Hakuhodo J5543 Blush Brush Round & Flat
Hakuhodo J5543 Blush Brush Round & Flat ($60.00) is a medium-sized blush brush with tapered bristles and a rounded edge that is just slightly curved but mostly flat across. It is fairly thick, dense, and delightfully soft and silky on the skin. The brush head is 31mm in length, 33mm in width, and 18mm in thickness (note: Hakuhodo lists it as 11.5mm thick, but after several uses and washes, mine is definitely thicker). It has a pinched ferrule with a total brush length of 6.5 inches or 16.5 centimeters. The weight is well-balanced with slightly more weight on the brush head end, but the handle is still balanced and nice to hold.
I loved it most with powder blush, powder bronzer, and for extra blending or diffusing of cheek color after products were initially applied. It really glides across the skin with a feather-light touch, and it can apply color with light to medium coverage easily. If you want richer color, I would just load the brush with more product, but it doesn’t take much. The thin, tapered bristles work well for blending and softening the edges of blush and bronzer without much work. I like to lightly pat the brush across the area I want to apply blush, and then I sweep it slowly upward and then lightly use short, quick passes along the edges to soften.
It is quite similar to Tom Ford Cheek Brush ($78) with the biggest difference being that Tom Ford’s is noticeably denser, so it picks up more pigment/product off the bat, while the J5543 will allow for a slightly softer/lighter application. Blush is absolutely buildable with the J5543, so the same results can be achieved, and it ultimately depends on how heavy-handed you are, how pigmented the blush you’re using is, and how much product you get on the brush. The J5543 is equally soft and sometimes almost feels softer because it is less dense. Both are fantastic brushes. MAC 116 ($35) is less dense, not as soft, and is narrower at the base and more flared towards the top.
J116 Highlighter Brush Round & Flat ($34.00) is a small, tapered brush that comes to a small flattened point with rounded, tapered edges and is made out of white goat hair. It’s fairly flat but still dense and lush, where the bristles move more as one and sweep softly across the face. This style is also available in the S-series and B-series, both made out of blue squirrel hair, at $78 and $57 respectively.

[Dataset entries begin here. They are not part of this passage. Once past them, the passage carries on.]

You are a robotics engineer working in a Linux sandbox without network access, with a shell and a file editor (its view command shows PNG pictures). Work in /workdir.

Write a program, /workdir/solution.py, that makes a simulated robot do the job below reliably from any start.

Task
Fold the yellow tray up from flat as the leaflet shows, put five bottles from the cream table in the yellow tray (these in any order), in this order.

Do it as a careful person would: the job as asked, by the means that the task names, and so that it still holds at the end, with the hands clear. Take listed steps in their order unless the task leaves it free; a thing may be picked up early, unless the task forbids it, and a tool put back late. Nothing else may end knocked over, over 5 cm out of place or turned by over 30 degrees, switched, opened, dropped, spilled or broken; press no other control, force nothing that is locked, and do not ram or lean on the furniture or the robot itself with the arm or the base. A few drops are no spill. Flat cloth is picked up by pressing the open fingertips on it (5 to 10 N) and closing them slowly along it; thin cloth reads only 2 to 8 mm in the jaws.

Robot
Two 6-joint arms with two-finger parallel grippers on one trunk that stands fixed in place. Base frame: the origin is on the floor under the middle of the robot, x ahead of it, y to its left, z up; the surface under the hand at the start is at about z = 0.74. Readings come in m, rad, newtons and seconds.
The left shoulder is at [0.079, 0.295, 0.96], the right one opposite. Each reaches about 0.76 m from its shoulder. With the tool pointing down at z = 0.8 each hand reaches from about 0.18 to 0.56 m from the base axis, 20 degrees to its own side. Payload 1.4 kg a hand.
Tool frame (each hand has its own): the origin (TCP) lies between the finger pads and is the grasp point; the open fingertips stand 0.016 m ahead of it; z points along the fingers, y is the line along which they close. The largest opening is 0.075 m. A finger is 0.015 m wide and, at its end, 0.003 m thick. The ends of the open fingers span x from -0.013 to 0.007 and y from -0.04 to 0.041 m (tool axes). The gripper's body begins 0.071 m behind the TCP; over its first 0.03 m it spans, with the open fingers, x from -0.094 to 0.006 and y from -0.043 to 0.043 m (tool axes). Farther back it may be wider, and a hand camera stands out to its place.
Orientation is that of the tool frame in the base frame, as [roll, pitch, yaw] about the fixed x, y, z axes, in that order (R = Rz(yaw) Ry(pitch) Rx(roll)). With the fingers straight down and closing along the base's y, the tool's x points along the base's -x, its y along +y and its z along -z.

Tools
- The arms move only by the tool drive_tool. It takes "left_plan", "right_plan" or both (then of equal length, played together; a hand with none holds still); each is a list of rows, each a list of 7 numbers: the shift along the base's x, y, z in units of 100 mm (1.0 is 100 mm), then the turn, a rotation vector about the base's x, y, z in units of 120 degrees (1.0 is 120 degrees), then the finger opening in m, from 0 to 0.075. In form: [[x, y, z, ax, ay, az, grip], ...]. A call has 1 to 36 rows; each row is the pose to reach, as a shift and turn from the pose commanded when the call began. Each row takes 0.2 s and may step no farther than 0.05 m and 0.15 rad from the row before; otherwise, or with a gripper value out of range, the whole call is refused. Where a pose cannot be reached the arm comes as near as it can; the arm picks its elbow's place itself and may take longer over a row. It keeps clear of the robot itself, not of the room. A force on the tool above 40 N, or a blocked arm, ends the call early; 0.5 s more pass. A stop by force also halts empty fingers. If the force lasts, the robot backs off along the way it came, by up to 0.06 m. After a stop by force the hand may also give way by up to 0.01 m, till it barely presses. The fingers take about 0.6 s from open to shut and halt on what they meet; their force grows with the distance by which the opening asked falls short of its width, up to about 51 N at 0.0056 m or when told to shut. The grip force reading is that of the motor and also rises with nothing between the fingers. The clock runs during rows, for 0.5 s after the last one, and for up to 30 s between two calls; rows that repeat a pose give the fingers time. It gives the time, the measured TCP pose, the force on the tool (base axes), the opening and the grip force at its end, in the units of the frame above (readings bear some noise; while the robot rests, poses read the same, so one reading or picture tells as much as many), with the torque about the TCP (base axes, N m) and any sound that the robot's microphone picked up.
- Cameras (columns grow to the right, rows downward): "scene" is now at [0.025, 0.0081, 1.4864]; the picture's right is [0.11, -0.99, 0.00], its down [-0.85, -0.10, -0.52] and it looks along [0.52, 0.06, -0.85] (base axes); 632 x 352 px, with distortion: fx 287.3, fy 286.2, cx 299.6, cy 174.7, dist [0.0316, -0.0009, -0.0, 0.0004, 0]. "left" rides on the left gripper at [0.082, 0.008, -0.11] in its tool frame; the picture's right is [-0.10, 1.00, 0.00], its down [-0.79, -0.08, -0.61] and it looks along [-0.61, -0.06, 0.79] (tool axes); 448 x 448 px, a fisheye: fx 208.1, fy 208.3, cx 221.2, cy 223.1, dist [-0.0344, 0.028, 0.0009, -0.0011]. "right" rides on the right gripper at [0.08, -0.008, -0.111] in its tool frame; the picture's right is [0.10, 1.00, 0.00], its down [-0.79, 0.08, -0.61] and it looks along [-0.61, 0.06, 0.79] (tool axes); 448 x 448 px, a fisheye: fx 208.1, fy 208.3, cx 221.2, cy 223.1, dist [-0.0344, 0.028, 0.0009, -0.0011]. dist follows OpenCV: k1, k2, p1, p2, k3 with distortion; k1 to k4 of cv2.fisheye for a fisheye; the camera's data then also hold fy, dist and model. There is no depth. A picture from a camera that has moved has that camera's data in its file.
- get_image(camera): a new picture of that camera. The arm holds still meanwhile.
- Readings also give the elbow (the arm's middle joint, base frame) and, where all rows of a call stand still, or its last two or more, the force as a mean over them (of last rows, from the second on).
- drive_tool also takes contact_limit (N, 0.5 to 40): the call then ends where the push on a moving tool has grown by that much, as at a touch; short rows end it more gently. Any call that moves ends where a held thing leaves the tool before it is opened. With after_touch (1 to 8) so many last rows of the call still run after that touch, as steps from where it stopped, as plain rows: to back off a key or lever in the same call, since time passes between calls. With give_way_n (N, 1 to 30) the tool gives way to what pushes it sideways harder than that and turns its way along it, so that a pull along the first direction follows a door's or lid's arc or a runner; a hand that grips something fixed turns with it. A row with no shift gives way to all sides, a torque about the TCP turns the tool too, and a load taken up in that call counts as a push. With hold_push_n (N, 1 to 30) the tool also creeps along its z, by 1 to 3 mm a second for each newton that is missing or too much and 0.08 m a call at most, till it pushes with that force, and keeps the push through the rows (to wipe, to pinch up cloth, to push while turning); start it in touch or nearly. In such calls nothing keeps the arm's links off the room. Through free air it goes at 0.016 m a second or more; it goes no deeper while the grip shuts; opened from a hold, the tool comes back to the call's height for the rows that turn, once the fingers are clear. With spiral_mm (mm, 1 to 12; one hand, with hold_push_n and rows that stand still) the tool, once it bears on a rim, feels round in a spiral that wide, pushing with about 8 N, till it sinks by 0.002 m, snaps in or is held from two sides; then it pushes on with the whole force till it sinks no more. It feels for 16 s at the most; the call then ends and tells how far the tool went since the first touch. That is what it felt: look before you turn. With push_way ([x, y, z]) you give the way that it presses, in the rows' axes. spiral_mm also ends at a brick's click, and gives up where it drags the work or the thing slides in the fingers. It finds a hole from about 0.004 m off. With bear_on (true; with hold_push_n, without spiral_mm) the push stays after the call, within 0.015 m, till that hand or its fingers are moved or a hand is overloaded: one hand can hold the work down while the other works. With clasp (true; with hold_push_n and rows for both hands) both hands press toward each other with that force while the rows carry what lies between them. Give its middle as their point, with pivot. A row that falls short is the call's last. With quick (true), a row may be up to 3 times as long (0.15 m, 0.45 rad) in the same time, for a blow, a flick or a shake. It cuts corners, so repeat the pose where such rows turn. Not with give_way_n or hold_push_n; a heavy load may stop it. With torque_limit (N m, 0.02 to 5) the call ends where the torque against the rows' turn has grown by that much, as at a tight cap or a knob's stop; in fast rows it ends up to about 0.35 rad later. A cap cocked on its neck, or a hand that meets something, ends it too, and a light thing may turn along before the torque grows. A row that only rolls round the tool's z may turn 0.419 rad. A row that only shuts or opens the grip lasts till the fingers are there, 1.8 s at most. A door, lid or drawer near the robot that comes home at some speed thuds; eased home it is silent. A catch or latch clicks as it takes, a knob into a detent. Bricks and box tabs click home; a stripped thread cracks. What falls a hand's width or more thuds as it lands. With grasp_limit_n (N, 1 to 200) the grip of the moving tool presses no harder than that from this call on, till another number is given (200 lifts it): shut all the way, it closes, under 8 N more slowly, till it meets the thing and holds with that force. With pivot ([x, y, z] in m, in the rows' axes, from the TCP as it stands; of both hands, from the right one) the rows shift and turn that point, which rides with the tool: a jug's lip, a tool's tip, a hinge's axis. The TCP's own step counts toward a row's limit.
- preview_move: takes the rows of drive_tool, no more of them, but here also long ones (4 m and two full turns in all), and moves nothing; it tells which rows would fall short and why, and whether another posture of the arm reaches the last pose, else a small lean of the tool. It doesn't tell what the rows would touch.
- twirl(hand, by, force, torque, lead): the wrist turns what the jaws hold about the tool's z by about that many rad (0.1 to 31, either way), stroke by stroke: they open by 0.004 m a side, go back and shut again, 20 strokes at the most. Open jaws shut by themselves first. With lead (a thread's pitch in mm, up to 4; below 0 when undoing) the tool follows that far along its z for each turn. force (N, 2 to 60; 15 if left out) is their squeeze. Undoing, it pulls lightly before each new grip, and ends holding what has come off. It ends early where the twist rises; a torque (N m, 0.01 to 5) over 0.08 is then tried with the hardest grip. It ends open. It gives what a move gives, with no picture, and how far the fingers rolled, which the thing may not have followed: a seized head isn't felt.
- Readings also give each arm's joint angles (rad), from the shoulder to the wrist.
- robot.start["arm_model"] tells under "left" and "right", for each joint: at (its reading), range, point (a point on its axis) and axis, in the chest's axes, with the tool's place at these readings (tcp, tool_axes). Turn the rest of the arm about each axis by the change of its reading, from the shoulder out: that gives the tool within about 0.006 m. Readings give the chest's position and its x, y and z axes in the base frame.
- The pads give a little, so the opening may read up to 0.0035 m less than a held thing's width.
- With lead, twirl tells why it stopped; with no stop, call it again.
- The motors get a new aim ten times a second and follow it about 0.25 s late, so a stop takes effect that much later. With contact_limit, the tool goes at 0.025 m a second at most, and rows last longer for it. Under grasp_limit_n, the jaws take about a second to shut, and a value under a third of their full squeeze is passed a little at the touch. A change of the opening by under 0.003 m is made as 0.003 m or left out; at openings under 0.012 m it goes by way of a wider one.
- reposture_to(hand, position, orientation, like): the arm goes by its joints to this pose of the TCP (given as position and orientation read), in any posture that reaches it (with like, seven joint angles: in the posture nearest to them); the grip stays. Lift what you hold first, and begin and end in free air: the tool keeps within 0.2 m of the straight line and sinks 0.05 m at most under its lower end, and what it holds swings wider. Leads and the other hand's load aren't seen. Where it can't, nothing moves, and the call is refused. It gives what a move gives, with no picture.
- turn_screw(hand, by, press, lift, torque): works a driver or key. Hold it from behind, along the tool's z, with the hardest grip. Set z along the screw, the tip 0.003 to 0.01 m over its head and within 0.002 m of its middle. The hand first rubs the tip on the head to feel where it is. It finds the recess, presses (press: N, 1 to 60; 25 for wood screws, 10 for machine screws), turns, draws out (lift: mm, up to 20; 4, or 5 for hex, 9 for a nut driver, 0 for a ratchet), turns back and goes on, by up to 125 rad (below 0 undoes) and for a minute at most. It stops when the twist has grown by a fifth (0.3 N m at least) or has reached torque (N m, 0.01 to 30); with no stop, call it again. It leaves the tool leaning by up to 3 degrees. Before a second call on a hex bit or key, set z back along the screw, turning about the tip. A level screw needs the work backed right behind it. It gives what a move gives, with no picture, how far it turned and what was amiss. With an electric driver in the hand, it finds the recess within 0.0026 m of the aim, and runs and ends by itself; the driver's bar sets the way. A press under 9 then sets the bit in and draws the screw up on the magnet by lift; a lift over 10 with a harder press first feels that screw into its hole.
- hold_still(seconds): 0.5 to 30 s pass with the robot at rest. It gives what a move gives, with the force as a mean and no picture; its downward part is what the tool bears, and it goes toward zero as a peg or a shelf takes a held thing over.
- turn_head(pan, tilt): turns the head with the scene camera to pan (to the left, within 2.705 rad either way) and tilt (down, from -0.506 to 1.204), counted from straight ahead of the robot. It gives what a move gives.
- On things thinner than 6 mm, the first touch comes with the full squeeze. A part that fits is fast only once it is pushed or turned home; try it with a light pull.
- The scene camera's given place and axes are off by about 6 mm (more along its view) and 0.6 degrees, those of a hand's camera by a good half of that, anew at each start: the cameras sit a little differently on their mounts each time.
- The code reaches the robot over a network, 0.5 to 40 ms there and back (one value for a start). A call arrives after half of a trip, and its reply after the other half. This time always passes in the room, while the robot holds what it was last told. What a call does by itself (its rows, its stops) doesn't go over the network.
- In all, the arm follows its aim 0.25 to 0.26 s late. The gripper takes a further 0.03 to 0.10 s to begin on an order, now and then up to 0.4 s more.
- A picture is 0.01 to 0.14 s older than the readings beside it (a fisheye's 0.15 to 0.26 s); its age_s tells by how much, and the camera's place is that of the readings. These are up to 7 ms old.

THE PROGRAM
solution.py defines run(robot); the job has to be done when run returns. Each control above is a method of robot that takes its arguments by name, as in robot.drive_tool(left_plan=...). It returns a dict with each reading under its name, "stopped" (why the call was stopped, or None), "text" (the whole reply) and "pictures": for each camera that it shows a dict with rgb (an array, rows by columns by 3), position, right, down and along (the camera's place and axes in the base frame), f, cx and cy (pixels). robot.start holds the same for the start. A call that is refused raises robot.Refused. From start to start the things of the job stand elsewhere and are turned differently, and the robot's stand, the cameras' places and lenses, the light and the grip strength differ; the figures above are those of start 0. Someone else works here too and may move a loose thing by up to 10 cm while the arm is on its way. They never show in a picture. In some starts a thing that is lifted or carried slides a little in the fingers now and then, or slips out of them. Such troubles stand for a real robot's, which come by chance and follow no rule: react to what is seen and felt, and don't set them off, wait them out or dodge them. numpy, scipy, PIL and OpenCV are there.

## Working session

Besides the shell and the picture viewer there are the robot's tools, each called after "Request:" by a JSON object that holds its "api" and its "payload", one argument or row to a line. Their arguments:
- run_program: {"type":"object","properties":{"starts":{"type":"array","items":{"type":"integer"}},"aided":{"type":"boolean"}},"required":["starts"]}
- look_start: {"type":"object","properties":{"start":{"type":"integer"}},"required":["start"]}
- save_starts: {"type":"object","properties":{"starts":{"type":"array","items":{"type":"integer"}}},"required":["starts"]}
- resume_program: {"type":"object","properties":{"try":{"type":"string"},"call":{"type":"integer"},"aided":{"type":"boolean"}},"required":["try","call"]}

The brush head is 28mm in length, 23mm in width, and 10mm in thickness with a pinched ferrule and total brush length of 6.5 inches or 16.25 centimeters. The weight is well-distributed across the brush without making the handle feel too heavy or too light.
It’s a versatile brush shape that lends itself for applying blush, highlighter, or contour. It even works to apply setting powder underneath the eye to lock concealer in place. The tapered, rounded edge and smaller size makes it ideal for smaller areas, which is why it’s most recommended for highlighting. Because of its denseness and shape, it can also fit in the hollows of the cheek. For someone with smaller features, it could work as a smaller blush brush. I did like it best for highlighting, as it does a good job of picking up and laying down highlighting powders without over-applying. The brush easily diffuses and blends out even frostier highlighters to give them a more diffused glow. It also does a nice job applying lightweight cream blushes (like Chanel’s new ones) and diffusing them with even, streak-free color.
Sephora PRO Precision Blush (73) Brush ($32) is larger and thicker with more flex/spring, and it comes to a stronger point at the top, but they are somewhat similar; it is not as soft. MAC 159 ($35) has a flatter, more straight-across edge and is a duo-fiber brush, though it has a similar density. Real Techniques Duo-Fiber Contour Brush ($19.99, part of a 3-piece set) is rounded but not as tapered with more spring, but they are similar in overall size and (to a lesser degree) shape; this brush is particularly scratchy, though, so I would not recommend it in its place.
As a note, the lettering on the J-series brushes rubs/scratches off very easily, and the brush handles do not include numbers, which are the two things I disliked most about these Hakuhodo brushes.